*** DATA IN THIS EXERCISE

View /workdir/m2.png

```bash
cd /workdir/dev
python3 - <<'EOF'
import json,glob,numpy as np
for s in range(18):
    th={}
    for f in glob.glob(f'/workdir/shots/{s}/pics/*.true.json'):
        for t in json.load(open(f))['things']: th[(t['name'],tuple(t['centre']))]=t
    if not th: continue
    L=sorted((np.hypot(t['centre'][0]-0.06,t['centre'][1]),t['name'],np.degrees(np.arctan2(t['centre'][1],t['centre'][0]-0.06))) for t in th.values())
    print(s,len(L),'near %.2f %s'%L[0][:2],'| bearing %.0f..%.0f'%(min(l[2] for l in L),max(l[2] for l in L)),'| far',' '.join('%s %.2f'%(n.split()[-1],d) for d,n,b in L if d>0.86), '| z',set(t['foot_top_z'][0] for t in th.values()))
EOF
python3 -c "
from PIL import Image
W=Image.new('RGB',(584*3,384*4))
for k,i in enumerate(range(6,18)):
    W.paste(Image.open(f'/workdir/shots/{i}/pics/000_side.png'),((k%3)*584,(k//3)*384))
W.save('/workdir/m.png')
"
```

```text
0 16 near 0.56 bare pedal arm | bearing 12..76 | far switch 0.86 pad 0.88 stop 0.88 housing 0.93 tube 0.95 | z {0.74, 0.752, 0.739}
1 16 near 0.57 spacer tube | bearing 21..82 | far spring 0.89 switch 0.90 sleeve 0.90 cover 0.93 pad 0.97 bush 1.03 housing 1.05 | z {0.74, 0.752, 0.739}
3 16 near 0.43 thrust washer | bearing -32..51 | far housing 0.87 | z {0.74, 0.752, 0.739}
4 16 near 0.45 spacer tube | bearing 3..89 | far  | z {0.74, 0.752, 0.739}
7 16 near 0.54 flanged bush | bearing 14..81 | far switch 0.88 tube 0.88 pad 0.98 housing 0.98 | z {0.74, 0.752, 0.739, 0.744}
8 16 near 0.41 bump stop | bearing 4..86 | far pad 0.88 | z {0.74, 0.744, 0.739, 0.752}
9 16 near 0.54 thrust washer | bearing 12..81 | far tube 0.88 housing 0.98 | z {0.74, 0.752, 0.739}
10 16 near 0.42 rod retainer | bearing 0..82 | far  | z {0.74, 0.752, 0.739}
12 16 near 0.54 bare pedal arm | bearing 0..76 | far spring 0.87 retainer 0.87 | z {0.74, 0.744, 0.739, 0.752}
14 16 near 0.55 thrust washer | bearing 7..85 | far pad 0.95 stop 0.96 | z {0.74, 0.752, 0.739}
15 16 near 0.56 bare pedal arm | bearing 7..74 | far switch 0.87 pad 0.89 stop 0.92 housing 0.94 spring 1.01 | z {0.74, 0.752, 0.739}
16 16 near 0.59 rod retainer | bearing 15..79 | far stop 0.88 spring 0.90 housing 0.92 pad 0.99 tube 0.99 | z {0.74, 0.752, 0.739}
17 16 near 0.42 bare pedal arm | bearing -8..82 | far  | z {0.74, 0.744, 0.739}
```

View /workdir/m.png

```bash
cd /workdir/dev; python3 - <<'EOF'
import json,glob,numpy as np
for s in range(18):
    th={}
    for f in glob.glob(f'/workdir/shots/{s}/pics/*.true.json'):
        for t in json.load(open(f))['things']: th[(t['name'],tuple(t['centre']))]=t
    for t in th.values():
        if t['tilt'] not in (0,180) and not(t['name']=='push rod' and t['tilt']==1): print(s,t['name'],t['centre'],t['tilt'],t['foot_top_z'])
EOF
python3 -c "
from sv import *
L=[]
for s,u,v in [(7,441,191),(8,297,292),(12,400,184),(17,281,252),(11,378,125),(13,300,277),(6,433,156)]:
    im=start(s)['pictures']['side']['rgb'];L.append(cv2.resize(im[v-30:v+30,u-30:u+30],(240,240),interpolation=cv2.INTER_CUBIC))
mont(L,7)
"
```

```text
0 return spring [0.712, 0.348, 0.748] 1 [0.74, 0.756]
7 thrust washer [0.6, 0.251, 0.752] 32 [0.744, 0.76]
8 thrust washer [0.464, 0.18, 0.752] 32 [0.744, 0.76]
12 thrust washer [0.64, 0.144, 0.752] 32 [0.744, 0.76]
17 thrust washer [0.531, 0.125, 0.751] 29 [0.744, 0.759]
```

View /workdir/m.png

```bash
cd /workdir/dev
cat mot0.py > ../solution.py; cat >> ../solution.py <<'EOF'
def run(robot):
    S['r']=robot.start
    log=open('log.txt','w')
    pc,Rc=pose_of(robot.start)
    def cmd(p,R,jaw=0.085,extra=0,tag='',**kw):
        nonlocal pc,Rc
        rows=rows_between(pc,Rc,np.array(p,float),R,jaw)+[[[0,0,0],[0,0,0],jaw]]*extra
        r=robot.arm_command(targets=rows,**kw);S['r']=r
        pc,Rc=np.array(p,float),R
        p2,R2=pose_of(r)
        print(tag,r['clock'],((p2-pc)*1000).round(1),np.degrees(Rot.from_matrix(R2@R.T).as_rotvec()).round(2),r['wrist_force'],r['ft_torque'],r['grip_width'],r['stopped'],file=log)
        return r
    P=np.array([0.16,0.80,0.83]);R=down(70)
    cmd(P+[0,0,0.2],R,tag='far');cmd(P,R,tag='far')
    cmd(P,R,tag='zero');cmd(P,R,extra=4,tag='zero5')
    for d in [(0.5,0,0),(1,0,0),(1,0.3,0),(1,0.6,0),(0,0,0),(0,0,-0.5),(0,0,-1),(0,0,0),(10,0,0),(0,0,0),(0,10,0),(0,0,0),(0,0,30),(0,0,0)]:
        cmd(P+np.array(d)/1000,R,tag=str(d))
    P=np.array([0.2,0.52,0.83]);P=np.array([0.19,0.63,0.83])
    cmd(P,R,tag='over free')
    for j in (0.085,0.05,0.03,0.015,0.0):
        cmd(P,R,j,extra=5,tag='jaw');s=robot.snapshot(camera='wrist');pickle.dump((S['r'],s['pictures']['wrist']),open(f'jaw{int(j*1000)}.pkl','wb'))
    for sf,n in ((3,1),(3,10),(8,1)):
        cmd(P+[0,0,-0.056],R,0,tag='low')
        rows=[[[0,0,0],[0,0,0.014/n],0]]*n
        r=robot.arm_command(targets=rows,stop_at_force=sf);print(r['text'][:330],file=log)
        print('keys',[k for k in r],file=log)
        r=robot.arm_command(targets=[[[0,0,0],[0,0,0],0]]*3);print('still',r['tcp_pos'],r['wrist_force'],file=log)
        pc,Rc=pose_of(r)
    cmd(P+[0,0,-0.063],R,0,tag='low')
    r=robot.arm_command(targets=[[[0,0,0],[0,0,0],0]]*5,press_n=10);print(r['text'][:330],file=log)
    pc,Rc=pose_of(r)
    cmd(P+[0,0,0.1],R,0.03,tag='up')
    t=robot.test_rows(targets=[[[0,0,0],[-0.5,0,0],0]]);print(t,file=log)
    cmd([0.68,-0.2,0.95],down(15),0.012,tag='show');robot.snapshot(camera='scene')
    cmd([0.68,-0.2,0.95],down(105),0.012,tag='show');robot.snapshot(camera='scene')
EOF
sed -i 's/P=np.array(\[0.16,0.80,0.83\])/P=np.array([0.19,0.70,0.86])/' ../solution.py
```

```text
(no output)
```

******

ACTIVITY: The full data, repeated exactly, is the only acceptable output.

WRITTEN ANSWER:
View /workdir/m2.png

```bash
cd /workdir/dev
python3 - <<'EOF'
import json,glob,numpy as np
for s in range(18):
    th={}
    for f in glob.glob(f'/workdir/shots/{s}/pics/*.true.json'):
        for t in json.load(open(f))['things']: th[(t['name'],tuple(t['centre']))]=t
    if not th: continue
    L=sorted((np.hypot(t['centre'][0]-0.06,t['centre'][1]),t['name'],np.degrees(np.arctan2(t['centre'][1],t['centre'][0]-0.06))) for t in th.values())
    print(s,len(L),'near %.2f %s'%L[0][:2],'| bearing %.0f..%.0f'%(min(l[2] for l in L),max(l[2] for l in L)),'| far',' '.join('%s %.2f'%(n.split()[-1],d) for d,n,b in L if d>0.86), '| z',set(t['foot_top_z'][0] for t in th.values()))
EOF
python3 -c "
from PIL import Image
W=Image.new('RGB',(584*3,384*4))
for k,i in enumerate(range(6,18)):
    W.paste(Image.open(f'/workdir/shots/{i}/pics/000_side.png'),((k%3)*584,(k//3)*384))
W.save('/workdir/m.png')
"
```

```text
0 16 near 0.56 bare pedal arm | bearing 12..76 | far switch 0.86 pad 0.88 stop 0.88 housing 0.93 tube 0.95 | z {0.74, 0.752, 0.739}
1 16 near 0.57 spacer tube | bearing 21..82 | far spring 0.89 switch 0.90 sleeve 0.90 cover 0.93 pad 0.97 bush 1.03 housing 1.05 | z {0.74, 0.752, 0.739}
3 16 near 0.43 thrust washer | bearing -32..51 | far housing 0.87 | z {0.74, 0.752, 0.739}
4 16 near 0.45 spacer tube | bearing 3..89 | far  | z {0.74, 0.752, 0.739}
7 16 near 0.54 flanged bush | bearing 14..81 | far switch 0.88 tube 0.88 pad 0.98 housing 0.98 | z {0.74, 0.752, 0.739, 0.744}
8 16 near 0.41 bump stop | bearing 4..86 | far pad 0.88 | z {0.74, 0.744, 0.739, 0.752}
9 16 near 0.54 thrust washer | bearing 12..81 | far tube 0.88 housing 0.98 | z {0.74, 0.752, 0.739}
10 16 near 0.42 rod retainer | bearing 0..82 | far  | z {0.74, 0.752, 0.739}
12 16 near 0.54 bare pedal arm | bearing 0..76 | far spring 0.87 retainer 0.87 | z {0.74, 0.744, 0.739, 0.752}
14 16 near 0.55 thrust washer | bearing 7..85 | far pad 0.95 stop 0.96 | z {0.74, 0.752, 0.739}
15 16 near 0.56 bare pedal arm | bearing 7..74 | far switch 0.87 pad 0.89 stop 0.92 housing 0.94 spring 1.01 | z {0.74, 0.752, 0.739}
16 16 near 0.59 rod retainer | bearing 15..79 | far stop 0.88 spring 0.90 housing 0.92 pad 0.99 tube 0.99 | z {0.74, 0.752, 0.739}
17 16 near 0.42 bare pedal arm | bearing -8..82 | far  | z {0.74, 0.744, 0.739}
```

View /workdir/m.png

```bash
cd /workdir/dev; python3 - <<'EOF'
import json,glob,numpy as np
for s in range(18):
    th={}
    for f in glob.glob(f'/workdir/shots/{s}/pics/*.true.json'):
        for t in json.load(open(f))['things']: th[(t['name'],tuple(t['centre']))]=t
    for t in th.values():
        if t['tilt'] not in (0,180) and not(t['name']=='push rod' and t['tilt']==1): print(s,t['name'],t['centre'],t['tilt'],t['foot_top_z'])
EOF
python3 -c "
from sv import *
L=[]
for s,u,v in [(7,441,191),(8,297,292),(12,400,184),(17,281,252),(11,378,125),(13,300,277),(6,433,156)]:
    im=start(s)['pictures']['side']['rgb'];L.append(cv2.resize(im[v-30:v+30,u-30:u+30],(240,240),interpolation=cv2.INTER_CUBIC))
mont(L,7)
"
```

```text
0 return spring [0.712, 0.348, 0.748] 1 [0.74, 0.756]
7 thrust washer [0.6, 0.251, 0.752] 32 [0.744, 0.76]
8 thrust washer [0.464, 0.18, 0.752] 32 [0.744, 0.76]
12 thrust washer [0.64, 0.144, 0.752] 32 [0.744, 0.76]
17 thrust washer [0.531, 0.125, 0.751] 29 [0.744, 0.759]
```

View /workdir/m.png

```bash
cd /workdir/dev
cat mot0.py > ../solution.py; cat >> ../solution.py <<'EOF'
def run(robot):
    S['r']=robot.start
    log=open('log.txt','w')
    pc,Rc=pose_of(robot.start)
    def cmd(p,R,jaw=0.085,extra=0,tag='',**kw):
        nonlocal pc,Rc
        rows=rows_between(pc,Rc,np.array(p,float),R,jaw)+[[[0,0,0],[0,0,0],jaw]]*extra
        r=robot.arm_command(targets=rows,**kw);S['r']=r
        pc,Rc=np.array(p,float),R
        p2,R2=pose_of(r)
        print(tag,r['clock'],((p2-pc)*1000).round(1),np.degrees(Rot.from_matrix(R2@R.T).as_rotvec()).round(2),r['wrist_force'],r['ft_torque'],r['grip_width'],r['stopped'],file=log)
        return r
    P=np.array([0.16,0.80,0.83]);R=down(70)
    cmd(P+[0,0,0.2],R,tag='far');cmd(P,R,tag='far')
    cmd(P,R,tag='zero');cmd(P,R,extra=4,tag='zero5')
    for d in [(0.5,0,0),(1,0,0),(1,0.3,0),(1,0.6,0),(0,0,0),(0,0,-0.5),(0,0,-1),(0,0,0),(10,0,0),(0,0,0),(0,10,0),(0,0,0),(0,0,30),(0,0,0)]:
        cmd(P+np.array(d)/1000,R,tag=str(d))
    P=np.array([0.2,0.52,0.83]);P=np.array([0.19,0.63,0.83])
    cmd(P,R,tag='over free')
    for j in (0.085,0.05,0.03,0.015,0.0):
        cmd(P,R,j,extra=5,tag='jaw');s=robot.snapshot(camera='wrist');pickle.dump((S['r'],s['pictures']['wrist']),open(f'jaw{int(j*1000)}.pkl','wb'))
    for sf,n in ((3,1),(3,10),(8,1)):
        cmd(P+[0,0,-0.056],R,0,tag='low')
        rows=[[[0,0,0],[0,0,0.014/n],0]]*n
        r=robot.arm_command(targets=rows,stop_at_force=sf);print(r['text'][:330],file=log)
        print('keys',[k for k in r],file=log)
        r=robot.arm_command(targets=[[[0,0,0],[0,0,0],0]]*3);print('still',r['tcp_pos'],r['wrist_force'],file=log)
        pc,Rc=pose_of(r)
    cmd(P+[0,0,-0.063],R,0,tag='low')
    r=robot.arm_command(targets=[[[0,0,0],[0,0,0],0]]*5,press_n=10);print(r['text'][:330],file=log)
    pc,Rc=pose_of(r)
    cmd(P+[0,0,0.1],R,0.03,tag='up')
    t=robot.test_rows(targets=[[[0,0,0],[-0.5,0,0],0]]);print(t,file=log)
    cmd([0.68,-0.2,0.95],down(15),0.012,tag='show');robot.snapshot(camera='scene')
    cmd([0.68,-0.2,0.95],down(105),0.012,tag='show');robot.snapshot(camera='scene')
EOF
sed -i 's/P=np.array(\[0.16,0.80,0.83\])/P=np.array([0.19,0.70,0.86])/' ../solution.py
```

```text
(no output)
```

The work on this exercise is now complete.